Given three positive integers a, b and d. You are currently at origin (0, 0) on infinite 2D coordinate plane. You are allowed to jump on any point in the 2D plane at euclidean distance either equal to a or b from your current position. The task is to find the minimum number of jump required to reach (d, 0) from (0, 0).

Examples:

Input : a = 2, b = 3, d = 1 
Output : 2
First jump of length a = 2, (0, 0) -> (1/2, √15/2)
Second jump of length a = 2, (1/2, √15/2) -> (1, 0)
Thus, only two jump are required to reach 
(1, 0) from (0, 0).

Input : a = 3, b = 4, d = 11 
Output : 3
(0, 0) -> (4, 0) using length b = 4
(4, 0) -> (8, 0) using length b = 4
(8, 0) -> (11, 0) using length a = 3

First, observe we don’t need to find the intermediate points, we only want the minimum number of jumps required.
So, from (0, 0) we will move in direction of (d, 0) i.e vertically with the jump of length equal to max(a, b) until the Euclidean distance between the current position coordinate and (d, 0) either became less than max(a, b) or equal to 0. This will increase the minimum number of jumps required by 1 at each jump.
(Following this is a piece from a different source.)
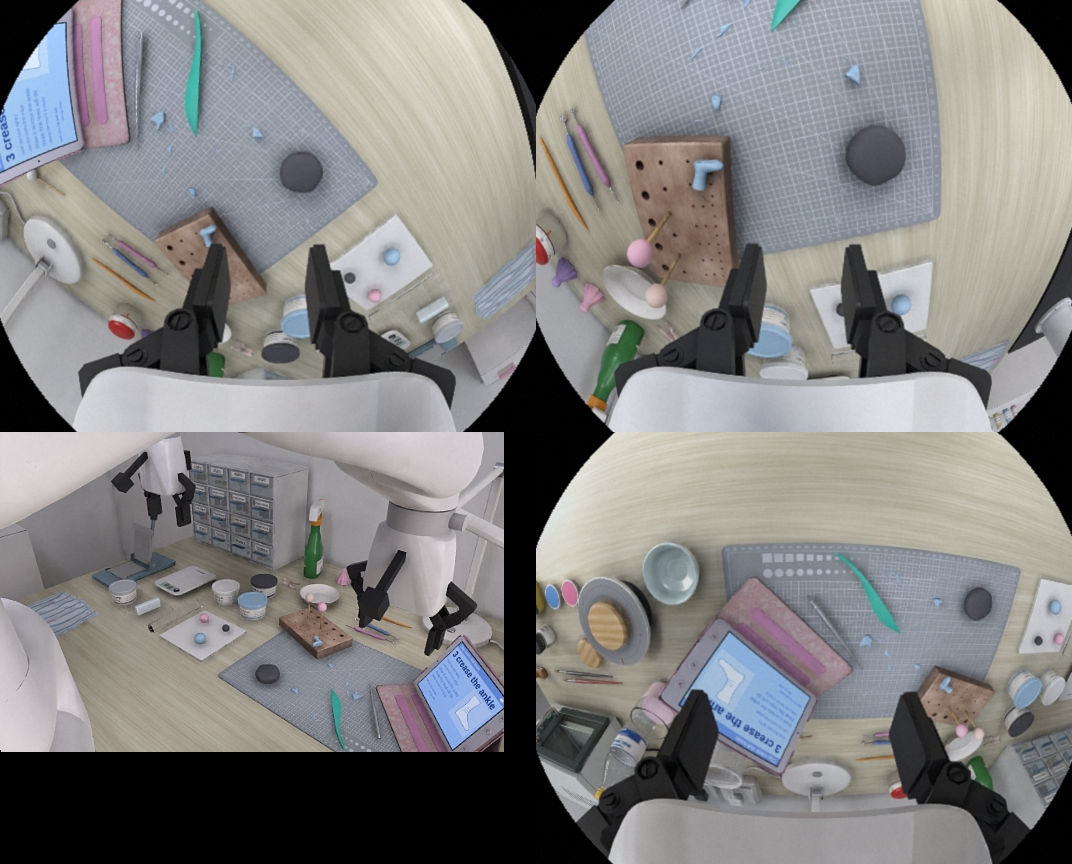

So this value can be found by floor(d/max(a, b)).

Now, for the rest of the distance, if (d, 0) is a Euclidean distance away, we will make one jump of length a and reach the (d, 0). So, the minimum number of jumps required will be increased by 1 in this case.



Now, let’s solve the case if rest of the distance is not equal to a. Let the rest of distance left be x. Also, observe x will be greater than 0 and less than max(a, b), therefore, 0 < x < 2*max(a, b). We can reach to (d, 0) in 2 steps.
How ?
Lets try to build a triangle ABC such that A is our current position, B is target position i.e (d, 0) and C will be the point such that AC = BC = max(a, b). And this is possible to triangle because sum of two side AC + BC is greater than third side AB. So, one jump is from A to C and another jump from C to B.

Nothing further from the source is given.